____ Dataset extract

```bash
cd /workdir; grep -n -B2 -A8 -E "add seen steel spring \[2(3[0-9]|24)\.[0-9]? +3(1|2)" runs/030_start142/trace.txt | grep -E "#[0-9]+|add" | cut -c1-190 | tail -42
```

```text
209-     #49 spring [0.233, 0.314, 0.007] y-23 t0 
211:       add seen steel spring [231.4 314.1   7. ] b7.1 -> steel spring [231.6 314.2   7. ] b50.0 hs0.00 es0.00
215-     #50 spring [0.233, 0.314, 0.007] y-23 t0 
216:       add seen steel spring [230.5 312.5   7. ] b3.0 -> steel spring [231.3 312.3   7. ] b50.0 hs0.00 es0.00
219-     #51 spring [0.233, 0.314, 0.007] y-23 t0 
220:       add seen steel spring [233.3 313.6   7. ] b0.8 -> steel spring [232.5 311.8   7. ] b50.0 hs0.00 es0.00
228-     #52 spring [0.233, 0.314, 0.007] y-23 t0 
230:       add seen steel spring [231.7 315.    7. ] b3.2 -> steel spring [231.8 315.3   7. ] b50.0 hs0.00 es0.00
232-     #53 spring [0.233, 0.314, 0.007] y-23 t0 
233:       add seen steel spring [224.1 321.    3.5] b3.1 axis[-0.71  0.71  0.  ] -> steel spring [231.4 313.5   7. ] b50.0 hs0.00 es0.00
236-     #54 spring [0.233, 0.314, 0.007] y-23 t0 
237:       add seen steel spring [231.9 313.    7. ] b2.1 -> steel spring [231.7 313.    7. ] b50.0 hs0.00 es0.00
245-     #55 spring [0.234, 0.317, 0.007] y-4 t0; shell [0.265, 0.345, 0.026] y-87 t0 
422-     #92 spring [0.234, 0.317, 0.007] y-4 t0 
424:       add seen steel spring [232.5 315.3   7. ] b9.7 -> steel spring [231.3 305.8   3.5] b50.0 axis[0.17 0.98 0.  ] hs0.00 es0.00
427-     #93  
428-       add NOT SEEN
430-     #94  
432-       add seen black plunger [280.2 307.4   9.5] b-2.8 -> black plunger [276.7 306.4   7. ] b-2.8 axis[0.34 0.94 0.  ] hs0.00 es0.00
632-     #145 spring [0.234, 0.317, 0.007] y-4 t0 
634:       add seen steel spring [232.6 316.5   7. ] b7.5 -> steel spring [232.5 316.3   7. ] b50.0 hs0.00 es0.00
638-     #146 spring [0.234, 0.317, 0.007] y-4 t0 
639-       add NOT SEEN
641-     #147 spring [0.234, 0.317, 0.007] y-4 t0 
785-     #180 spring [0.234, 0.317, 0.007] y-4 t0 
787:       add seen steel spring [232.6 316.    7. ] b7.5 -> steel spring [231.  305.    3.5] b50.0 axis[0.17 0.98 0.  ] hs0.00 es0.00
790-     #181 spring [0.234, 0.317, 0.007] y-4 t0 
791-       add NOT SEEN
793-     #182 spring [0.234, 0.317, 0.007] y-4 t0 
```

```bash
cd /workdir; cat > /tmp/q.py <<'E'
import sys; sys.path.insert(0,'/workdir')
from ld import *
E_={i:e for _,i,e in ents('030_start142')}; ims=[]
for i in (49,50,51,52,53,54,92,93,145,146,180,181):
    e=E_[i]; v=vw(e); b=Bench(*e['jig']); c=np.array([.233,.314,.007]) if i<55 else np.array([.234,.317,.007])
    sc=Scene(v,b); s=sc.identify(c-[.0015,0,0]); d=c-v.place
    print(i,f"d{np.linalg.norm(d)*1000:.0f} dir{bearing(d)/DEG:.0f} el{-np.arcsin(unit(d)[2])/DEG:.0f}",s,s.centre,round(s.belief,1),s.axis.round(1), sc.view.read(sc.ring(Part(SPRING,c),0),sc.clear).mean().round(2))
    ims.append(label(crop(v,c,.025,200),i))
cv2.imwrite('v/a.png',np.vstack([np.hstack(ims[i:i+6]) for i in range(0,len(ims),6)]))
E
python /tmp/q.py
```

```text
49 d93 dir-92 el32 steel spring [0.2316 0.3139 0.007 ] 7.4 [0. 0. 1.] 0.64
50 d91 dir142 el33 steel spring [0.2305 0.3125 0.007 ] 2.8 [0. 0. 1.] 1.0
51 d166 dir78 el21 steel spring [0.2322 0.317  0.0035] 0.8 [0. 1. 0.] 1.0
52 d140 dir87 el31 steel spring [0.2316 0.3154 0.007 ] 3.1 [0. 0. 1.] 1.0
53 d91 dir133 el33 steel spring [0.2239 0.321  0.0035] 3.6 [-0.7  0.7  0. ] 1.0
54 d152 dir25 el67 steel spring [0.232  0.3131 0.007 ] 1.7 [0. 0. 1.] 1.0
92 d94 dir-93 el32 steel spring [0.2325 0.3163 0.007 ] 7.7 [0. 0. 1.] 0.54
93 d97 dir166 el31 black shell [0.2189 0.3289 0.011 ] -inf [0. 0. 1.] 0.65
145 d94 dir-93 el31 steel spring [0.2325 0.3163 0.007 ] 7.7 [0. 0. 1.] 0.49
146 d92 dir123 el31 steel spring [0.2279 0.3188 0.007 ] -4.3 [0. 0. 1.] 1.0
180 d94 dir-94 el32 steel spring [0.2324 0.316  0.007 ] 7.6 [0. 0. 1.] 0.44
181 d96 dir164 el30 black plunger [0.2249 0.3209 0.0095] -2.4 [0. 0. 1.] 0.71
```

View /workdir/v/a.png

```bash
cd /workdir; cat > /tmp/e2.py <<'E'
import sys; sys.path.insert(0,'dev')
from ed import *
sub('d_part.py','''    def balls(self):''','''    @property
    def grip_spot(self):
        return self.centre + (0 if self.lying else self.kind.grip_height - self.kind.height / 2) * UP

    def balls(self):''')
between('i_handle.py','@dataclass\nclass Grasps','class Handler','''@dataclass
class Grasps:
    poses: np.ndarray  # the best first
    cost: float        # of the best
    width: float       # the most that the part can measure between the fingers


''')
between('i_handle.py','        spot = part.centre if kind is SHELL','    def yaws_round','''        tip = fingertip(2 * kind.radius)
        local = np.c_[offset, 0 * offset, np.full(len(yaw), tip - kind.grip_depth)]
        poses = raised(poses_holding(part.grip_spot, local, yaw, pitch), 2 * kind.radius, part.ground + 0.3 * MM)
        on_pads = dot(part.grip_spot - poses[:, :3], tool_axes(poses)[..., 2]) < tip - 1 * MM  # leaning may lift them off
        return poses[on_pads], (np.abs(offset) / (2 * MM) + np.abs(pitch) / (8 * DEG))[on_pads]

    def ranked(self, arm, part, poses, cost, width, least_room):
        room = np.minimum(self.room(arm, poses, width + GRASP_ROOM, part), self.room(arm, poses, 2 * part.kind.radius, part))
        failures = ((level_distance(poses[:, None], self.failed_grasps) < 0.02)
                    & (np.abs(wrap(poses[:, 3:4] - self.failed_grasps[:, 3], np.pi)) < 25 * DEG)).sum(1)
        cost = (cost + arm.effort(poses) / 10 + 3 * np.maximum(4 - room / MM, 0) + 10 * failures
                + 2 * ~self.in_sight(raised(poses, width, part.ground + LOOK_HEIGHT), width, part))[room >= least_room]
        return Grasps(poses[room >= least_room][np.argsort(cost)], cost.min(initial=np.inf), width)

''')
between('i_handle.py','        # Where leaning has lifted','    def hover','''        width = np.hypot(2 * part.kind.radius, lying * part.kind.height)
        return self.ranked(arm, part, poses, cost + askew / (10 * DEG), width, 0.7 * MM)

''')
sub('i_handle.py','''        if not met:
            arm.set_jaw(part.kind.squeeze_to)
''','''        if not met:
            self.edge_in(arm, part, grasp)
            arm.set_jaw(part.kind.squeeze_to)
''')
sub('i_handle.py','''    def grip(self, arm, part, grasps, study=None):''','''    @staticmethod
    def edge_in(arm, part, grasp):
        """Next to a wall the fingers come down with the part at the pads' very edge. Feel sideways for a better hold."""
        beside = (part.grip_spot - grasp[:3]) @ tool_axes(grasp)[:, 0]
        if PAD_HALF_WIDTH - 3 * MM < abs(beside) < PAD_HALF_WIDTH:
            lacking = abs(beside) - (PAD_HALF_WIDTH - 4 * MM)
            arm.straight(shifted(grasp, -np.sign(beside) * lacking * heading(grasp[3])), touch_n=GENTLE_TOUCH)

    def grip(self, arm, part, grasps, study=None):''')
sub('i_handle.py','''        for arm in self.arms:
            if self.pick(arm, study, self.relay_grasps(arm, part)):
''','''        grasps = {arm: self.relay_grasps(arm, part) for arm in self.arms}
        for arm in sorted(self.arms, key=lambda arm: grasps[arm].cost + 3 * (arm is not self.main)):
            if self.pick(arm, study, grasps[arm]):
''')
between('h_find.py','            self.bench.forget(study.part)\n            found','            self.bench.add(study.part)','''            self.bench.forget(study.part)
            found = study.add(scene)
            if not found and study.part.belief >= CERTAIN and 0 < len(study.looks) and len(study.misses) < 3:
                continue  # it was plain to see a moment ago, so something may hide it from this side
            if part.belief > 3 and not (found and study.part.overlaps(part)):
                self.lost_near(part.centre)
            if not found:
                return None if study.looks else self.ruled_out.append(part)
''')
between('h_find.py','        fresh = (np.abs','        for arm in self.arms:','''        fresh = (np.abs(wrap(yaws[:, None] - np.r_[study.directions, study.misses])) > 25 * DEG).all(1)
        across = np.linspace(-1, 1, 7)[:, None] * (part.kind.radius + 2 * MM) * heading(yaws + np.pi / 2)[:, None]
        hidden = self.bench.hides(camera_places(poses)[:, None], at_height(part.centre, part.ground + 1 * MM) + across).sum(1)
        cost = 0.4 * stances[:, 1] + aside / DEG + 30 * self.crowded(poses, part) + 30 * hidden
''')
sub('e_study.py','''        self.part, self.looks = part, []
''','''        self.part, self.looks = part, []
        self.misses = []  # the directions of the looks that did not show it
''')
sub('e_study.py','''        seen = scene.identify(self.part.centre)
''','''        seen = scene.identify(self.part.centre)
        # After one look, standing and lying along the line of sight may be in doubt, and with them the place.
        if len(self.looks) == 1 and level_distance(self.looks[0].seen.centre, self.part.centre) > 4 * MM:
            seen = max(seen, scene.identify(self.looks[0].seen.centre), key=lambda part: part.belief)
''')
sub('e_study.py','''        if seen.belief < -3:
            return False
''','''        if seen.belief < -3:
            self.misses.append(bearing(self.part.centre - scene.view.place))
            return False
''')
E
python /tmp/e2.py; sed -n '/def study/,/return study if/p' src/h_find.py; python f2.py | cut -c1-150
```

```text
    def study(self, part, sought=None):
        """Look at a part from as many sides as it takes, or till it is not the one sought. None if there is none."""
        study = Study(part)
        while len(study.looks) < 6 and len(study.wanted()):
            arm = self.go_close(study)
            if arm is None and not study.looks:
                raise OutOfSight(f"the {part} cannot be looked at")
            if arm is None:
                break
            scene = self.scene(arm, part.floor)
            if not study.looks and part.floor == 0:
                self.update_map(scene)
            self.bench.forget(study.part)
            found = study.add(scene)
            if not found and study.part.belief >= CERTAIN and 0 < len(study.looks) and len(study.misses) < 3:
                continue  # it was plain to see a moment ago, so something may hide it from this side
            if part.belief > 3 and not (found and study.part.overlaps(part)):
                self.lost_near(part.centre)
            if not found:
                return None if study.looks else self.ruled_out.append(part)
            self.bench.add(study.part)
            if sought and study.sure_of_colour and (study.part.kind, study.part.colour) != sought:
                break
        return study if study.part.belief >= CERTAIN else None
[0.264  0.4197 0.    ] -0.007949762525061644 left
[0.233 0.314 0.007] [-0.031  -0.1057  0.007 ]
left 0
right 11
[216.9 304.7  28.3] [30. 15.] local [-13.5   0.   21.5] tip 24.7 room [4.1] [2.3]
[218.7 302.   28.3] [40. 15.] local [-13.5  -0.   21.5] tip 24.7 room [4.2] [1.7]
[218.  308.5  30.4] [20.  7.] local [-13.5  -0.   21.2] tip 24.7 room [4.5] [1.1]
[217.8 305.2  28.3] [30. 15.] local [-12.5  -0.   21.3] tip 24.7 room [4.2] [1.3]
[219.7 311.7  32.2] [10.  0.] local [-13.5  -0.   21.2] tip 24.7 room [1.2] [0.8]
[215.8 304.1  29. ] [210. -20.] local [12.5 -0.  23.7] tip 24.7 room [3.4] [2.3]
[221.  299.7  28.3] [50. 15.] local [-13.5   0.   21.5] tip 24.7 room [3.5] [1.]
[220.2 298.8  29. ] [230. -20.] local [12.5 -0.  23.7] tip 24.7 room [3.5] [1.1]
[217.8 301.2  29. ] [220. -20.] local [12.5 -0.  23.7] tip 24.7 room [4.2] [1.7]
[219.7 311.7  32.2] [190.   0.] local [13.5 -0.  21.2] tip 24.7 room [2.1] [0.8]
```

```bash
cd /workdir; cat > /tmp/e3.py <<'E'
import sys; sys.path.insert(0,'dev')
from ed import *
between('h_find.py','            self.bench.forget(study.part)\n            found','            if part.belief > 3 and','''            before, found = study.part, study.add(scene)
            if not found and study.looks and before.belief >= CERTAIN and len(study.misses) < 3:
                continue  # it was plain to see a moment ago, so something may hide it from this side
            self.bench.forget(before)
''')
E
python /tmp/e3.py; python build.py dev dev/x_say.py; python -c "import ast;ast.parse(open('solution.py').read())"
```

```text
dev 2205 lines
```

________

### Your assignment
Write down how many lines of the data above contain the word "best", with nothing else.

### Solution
2